The victory of modern revisionists in USSR in the ’50s and the inability of the communists to respond successfully to their manoeuvres owes much to the fact that, although inflexible was the fight Stalin carried out against deviations and infiltration, the Communist Party of the Soviet Union and with it the entire communist movement had not yet put at the centre of their line of action that in the socialist countries, once abolished for the essential the individual private property of the means of production, the bourgeoisie gets a new look. They looked for the bourgeoisie where it was not. The fought and hit it only casually where it really was hiding, by purges, and so substantially blindly. This prevented, and in fact continued to prevent the former socialist countries to keep on prospering and advancing successfully as it had happened in the first stage of their existence.
2. The second lesson: the class struggle becomes all the more bitter and fierce as the socialist revolution comes close to victory
The second lesson we get from the history of the Soviet Union is that the class struggle becomes all the more bitter and fierce as the socialist revolution comes close to victory. It is a law which Marx had already formulated in another context. "Revolutionary progress did not made its way with its tragicomic immediate achievements, but, on the contrary, raising a tight and powerful counterrevolution, raising an opponent only fighting whom the party of insurrection got the maturity of a true revolutionary party ". (3)
Stalin has reworded this law so masterly. "It is necessary to demolish and throw overboard the rotten theory according to which every step forward we do, here the class struggle should increasingly weaken, according to which the more we get achievements, the more the class enemy class would become mild [...] On the contrary, the more we go forward, the more successes we have, the more the remnants of the destroyed old exploiting classes will become ferocious, the more quickly they will resort to sharper forms of struggle, the more, particularly, they will attempt to strike the Soviet state, the more they will resort to means of struggle more desperate as the last means of whom is sentenced to die.

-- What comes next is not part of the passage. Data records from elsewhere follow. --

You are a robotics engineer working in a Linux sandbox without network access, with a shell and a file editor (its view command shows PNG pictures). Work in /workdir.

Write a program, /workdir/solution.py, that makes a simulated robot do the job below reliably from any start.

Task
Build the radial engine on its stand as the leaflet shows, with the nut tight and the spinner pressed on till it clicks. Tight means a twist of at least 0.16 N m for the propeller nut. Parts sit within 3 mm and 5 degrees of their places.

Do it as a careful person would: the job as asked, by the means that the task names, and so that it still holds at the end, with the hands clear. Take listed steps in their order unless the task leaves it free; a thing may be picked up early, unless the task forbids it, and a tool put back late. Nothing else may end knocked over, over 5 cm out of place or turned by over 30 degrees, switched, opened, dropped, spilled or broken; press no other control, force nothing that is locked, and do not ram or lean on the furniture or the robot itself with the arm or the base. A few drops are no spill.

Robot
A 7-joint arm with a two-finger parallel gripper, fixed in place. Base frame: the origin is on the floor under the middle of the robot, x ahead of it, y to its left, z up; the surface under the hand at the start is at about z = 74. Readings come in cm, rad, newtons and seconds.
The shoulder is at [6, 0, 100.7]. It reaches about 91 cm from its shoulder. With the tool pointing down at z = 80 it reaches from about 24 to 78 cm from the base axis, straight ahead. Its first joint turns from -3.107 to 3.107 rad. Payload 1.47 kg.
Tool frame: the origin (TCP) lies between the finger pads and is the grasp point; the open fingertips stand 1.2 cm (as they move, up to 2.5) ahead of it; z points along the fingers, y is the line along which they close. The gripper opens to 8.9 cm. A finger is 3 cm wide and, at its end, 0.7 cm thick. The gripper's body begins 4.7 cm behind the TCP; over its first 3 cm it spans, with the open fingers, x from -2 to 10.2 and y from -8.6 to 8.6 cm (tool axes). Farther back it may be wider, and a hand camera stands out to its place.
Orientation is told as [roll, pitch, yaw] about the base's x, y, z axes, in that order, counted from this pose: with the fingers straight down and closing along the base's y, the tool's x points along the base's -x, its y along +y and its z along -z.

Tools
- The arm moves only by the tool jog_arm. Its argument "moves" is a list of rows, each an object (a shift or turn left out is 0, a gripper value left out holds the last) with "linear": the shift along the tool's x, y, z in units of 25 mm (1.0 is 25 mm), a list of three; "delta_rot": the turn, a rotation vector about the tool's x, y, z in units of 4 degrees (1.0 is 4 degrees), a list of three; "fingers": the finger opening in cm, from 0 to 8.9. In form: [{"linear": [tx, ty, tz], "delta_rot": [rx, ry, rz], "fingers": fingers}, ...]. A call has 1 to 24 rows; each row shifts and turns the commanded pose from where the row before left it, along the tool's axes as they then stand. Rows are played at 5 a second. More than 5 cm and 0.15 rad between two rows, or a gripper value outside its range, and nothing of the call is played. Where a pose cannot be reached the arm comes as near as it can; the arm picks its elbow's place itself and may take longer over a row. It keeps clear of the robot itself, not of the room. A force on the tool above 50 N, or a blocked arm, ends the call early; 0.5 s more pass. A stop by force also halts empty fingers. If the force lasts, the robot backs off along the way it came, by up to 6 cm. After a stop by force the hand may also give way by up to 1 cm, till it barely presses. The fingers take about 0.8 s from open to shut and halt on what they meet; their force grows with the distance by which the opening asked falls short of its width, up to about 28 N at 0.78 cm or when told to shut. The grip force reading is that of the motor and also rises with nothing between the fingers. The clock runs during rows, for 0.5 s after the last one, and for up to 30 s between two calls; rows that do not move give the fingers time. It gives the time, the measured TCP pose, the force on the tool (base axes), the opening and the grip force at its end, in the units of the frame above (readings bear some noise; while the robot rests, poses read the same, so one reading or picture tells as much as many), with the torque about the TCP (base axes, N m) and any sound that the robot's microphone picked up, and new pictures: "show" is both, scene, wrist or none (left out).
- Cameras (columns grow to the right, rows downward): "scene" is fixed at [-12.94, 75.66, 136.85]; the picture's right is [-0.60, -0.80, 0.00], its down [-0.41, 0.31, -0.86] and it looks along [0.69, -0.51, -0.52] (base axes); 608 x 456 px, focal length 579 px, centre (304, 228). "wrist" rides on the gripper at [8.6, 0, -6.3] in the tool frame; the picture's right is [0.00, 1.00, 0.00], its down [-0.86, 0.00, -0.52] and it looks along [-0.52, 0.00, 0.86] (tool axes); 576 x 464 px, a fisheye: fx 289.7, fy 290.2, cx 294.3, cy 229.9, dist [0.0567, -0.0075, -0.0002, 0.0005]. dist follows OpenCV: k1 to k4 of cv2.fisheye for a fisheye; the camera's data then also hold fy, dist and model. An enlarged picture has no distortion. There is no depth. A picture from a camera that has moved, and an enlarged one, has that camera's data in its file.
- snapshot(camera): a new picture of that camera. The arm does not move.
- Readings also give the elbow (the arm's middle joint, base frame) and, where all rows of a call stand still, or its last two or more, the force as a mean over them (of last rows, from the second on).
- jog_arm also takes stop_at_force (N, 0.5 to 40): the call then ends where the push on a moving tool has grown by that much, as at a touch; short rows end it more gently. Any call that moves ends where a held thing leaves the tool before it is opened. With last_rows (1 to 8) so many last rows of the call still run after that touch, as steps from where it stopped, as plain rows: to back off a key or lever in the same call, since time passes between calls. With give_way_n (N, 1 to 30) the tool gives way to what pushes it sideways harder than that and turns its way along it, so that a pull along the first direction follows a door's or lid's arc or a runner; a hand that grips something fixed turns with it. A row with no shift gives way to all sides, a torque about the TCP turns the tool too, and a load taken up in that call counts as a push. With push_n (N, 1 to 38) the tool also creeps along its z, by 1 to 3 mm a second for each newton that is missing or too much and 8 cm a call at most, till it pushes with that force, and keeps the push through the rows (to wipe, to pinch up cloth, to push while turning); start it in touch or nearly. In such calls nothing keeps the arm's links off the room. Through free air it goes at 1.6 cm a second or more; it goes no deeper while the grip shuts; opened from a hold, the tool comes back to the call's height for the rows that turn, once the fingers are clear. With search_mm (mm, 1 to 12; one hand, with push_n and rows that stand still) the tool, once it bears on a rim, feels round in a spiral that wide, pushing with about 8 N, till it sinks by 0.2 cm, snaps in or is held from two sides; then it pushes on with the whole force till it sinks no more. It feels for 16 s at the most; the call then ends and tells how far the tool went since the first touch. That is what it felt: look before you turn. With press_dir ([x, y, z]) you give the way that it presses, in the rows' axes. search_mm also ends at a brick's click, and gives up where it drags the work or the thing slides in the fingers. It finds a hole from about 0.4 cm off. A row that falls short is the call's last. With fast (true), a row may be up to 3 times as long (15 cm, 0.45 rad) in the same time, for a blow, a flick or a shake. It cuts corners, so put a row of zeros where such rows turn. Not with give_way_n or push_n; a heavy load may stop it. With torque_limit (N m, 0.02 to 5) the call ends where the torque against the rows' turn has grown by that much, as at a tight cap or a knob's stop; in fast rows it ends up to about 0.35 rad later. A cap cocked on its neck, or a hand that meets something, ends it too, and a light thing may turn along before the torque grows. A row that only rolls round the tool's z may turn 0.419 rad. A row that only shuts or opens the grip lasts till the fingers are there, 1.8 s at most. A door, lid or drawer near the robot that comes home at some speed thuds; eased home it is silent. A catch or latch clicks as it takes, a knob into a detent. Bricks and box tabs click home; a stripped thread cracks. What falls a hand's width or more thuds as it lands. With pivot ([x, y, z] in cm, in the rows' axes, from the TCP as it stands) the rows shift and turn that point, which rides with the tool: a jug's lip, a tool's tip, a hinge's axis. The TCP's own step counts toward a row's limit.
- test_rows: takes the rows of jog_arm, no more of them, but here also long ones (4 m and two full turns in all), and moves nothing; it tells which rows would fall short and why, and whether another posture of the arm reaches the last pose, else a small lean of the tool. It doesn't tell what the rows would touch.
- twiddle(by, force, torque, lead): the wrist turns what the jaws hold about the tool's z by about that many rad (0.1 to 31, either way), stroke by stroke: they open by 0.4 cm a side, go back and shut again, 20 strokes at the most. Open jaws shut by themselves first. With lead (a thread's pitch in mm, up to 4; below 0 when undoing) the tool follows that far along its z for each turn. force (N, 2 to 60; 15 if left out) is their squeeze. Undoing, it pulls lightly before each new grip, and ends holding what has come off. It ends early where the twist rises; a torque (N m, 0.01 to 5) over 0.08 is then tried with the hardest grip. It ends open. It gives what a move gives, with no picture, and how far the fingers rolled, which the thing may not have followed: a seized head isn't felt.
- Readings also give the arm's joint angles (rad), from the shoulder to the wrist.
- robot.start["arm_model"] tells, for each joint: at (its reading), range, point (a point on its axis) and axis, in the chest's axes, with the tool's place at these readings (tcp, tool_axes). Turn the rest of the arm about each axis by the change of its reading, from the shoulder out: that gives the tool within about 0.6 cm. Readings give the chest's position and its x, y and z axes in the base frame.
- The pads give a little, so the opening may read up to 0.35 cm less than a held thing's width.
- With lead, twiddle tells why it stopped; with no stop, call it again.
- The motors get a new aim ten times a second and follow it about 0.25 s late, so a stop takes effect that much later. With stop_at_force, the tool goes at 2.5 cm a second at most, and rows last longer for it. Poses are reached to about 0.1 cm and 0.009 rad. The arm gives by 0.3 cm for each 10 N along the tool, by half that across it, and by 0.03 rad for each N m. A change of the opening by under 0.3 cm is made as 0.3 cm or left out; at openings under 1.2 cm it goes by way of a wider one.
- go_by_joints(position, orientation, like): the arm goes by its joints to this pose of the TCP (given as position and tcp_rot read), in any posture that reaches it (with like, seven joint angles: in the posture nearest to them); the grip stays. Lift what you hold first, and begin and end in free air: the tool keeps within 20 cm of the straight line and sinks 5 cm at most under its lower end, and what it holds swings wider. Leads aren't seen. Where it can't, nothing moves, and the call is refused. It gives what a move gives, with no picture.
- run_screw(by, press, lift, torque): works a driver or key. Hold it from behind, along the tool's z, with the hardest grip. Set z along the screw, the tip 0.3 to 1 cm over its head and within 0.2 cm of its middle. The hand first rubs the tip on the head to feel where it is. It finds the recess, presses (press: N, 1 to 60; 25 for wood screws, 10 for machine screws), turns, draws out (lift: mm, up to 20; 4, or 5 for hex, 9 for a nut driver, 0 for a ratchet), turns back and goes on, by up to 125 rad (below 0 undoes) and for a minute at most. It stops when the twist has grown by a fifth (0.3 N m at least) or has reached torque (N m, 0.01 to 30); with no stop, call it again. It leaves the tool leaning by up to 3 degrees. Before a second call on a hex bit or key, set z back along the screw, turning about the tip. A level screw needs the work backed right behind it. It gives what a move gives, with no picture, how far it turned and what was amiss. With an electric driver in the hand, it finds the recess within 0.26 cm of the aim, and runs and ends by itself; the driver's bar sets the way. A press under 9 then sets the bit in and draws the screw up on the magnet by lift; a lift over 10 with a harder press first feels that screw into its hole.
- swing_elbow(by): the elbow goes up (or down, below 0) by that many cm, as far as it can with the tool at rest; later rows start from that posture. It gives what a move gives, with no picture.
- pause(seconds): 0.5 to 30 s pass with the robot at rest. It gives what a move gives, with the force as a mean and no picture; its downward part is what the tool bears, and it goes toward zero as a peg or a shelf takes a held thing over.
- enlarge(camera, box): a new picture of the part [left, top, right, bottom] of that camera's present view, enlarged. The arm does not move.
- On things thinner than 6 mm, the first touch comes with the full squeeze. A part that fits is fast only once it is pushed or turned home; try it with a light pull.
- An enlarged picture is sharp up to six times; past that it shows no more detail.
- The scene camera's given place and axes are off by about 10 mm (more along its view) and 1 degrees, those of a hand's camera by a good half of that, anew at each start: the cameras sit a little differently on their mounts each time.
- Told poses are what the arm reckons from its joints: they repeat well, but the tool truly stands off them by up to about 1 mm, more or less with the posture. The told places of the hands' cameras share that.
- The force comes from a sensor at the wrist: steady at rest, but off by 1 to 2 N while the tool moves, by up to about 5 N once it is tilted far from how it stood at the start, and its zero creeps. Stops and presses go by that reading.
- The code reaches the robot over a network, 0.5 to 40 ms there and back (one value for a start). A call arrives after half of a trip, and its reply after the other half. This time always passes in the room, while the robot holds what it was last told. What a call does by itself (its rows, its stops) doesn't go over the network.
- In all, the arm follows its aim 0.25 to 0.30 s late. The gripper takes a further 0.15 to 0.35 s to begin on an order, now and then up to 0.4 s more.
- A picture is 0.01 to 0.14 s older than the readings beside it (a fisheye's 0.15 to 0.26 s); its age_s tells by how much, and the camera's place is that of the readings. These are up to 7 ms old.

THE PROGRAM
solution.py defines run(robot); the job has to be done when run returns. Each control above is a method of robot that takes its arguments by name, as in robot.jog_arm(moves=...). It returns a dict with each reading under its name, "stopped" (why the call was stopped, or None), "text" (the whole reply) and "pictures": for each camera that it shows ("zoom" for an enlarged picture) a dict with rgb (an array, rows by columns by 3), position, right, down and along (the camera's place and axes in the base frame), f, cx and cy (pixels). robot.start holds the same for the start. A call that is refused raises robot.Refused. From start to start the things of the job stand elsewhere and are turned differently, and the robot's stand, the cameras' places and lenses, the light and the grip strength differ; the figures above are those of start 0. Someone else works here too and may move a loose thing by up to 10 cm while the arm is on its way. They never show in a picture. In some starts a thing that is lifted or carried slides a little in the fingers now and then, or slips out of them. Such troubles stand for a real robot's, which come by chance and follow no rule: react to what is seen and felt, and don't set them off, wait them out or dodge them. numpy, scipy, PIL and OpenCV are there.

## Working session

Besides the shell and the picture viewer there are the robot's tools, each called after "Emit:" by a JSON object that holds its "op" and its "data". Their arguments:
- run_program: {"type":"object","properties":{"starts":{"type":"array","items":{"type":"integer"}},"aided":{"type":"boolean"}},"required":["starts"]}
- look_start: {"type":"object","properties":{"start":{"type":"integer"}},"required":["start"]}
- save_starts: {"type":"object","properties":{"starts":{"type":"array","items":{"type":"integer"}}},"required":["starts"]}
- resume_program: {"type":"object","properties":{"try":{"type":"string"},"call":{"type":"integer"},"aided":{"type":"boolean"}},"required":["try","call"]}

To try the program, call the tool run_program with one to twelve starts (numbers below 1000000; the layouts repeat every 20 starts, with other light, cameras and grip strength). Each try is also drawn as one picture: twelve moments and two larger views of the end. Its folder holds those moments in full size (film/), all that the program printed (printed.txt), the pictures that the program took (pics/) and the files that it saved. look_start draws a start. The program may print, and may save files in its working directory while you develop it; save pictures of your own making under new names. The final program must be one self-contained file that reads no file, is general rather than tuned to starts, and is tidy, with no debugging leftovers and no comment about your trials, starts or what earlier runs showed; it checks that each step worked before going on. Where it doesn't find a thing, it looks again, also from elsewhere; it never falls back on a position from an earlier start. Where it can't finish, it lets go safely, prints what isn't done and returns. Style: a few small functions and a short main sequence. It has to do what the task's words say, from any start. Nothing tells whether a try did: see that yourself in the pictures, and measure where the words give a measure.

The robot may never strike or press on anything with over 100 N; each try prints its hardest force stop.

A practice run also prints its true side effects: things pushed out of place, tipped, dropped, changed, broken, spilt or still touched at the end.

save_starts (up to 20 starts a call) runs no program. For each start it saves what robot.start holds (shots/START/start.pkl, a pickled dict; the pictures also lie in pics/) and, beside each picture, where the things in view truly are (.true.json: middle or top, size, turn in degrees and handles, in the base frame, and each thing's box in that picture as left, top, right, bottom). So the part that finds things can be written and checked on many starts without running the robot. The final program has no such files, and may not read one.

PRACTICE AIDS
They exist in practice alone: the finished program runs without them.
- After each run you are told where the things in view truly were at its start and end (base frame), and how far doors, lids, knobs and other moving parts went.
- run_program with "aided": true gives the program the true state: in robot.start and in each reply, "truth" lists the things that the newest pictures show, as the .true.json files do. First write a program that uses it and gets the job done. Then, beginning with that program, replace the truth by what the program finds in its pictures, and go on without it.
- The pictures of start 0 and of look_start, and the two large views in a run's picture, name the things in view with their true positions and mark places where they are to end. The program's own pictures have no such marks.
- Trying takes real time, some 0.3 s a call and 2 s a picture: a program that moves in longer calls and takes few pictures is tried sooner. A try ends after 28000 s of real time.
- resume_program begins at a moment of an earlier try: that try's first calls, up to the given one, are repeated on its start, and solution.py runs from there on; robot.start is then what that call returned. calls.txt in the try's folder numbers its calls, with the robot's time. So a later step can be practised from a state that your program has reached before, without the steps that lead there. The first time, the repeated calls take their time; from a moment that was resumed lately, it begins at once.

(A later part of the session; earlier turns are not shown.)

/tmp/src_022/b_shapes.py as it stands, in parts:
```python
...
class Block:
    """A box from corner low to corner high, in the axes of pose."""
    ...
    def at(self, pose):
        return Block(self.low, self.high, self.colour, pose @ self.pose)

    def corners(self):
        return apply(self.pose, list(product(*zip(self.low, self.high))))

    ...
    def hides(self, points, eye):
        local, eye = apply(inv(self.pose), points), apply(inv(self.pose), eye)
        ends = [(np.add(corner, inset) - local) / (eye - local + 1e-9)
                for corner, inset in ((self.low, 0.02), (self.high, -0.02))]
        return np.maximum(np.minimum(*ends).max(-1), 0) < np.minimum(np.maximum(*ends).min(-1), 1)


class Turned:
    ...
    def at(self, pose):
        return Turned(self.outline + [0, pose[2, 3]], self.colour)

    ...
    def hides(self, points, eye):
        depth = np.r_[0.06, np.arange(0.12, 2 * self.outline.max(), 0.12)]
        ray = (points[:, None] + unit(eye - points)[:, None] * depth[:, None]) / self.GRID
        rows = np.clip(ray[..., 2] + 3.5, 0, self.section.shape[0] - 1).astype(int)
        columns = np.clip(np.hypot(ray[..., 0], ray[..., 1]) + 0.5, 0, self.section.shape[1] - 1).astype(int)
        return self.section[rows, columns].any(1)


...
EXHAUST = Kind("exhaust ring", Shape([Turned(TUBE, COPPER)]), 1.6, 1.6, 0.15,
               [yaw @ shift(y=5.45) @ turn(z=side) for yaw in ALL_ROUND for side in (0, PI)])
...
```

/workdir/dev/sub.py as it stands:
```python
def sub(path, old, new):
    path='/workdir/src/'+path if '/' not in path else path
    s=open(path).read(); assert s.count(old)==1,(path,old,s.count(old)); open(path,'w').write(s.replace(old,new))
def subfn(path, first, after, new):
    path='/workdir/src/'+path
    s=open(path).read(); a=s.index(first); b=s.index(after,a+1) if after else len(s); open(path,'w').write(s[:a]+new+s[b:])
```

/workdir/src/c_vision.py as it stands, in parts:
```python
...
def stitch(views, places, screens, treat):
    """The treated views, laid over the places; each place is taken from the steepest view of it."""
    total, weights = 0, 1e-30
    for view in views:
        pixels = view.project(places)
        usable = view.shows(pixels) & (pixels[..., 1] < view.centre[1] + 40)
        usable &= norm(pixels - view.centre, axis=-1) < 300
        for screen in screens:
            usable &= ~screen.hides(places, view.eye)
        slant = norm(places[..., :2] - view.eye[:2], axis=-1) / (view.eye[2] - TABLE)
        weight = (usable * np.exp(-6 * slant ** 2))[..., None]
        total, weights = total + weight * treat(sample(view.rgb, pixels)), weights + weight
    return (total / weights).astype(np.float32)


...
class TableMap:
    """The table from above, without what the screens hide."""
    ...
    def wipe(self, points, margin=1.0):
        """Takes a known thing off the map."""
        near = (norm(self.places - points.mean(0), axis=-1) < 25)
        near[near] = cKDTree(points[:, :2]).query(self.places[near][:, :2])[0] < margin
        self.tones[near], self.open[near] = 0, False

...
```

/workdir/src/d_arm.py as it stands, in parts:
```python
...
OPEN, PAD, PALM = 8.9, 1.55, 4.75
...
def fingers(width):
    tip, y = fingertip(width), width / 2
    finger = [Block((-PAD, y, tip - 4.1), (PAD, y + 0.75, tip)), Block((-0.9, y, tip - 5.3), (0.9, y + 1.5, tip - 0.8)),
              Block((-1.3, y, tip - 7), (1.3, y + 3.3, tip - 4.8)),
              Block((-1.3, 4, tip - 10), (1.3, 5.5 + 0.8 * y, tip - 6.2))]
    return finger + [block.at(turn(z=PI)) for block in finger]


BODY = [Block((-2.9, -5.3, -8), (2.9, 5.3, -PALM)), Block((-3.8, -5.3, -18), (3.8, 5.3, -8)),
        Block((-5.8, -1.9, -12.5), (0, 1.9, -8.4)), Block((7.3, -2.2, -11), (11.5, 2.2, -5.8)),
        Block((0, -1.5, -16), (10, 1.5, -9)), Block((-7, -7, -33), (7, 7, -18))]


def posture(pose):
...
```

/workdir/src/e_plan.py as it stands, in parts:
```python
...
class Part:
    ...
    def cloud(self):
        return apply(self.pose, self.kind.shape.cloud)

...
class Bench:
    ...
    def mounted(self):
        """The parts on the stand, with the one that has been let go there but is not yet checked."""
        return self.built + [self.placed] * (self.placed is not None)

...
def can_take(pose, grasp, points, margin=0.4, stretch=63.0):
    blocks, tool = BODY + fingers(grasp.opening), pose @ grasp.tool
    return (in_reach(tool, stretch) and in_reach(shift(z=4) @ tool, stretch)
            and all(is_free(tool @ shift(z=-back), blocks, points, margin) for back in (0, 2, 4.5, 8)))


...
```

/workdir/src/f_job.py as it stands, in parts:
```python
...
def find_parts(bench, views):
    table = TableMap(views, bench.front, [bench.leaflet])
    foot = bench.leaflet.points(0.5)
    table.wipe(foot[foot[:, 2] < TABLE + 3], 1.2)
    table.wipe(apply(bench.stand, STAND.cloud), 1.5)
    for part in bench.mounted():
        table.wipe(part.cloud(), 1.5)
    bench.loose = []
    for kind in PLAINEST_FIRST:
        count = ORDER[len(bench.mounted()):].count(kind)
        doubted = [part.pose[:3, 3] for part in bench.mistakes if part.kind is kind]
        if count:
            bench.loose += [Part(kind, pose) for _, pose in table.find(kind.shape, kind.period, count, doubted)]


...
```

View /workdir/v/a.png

We must take into account the fact that the remnants of the destroyed classes in USSR are not isolated. They have the direct support of our enemies beyond the Union borders . It would be wrong to think that the sphere of class struggle is limited within these borders. If the class struggle partly develops within the framework of USSR, for another part it develops within the boundaries of the bourgeois surrounding us ". (4)
According to this law, the experience of the first socialist countries has highlighted and confirmed that the proletariat must maintain its dictatorship for a not determined time limit. The end of the dictatorship of the proletariat in the name of an illusory, fictitious, apparent "state of the whole people" was a Trojan horse by which in the ’50s Kruscev and other revisionist seized the power in Soviet Union, established the dictatorship of their leaders and cliques and gradually brought the socialist countries to lose momentum and strength and finally to ruin. Until the division of the population in social classes is not extinct, the fight for its extinction governs objectively, consciously or not, socialist countries’ life. Only if the party and organizations of the masses carry it out consciously and actively, the socialist countries prosper and fulfil their function of red base of the proletarian revolution worldwide, carrying a forward thrust on the world proletarian revolution and inspire revolutionary movements in the rest of the world, and cannot be won by internal and international reactionary forces. In socialist countries the State continues to exist as a distinct organization, as an institution separate from the mass of the population and its system of mass organizations. Which class runs this State, remains a key problem for the further transformation of society, for the strength and progress of socialist countries. The working class 1. must have the direction of the State, through its communist party and 2. must gradually replace it with the system formed by the party and the organizations of the popular masses. (5) Therefore, the defence of class and worker nature of the communist party is indispensable. The theory of the two lines struggle within the party, one of the major contributions of Maoism to communist thought, provides us the main instrument. The communist movement has had no clear conscience even of this theory, which is vital to defend the class nature of the communist party, even though throughout its history, from Marx-Engels in the League of Communists, in the first International, in the Second International and coming to Lenin and Stalin in their party, in the second International and in the Communist International, the Communists have repeatedly led two lines struggles.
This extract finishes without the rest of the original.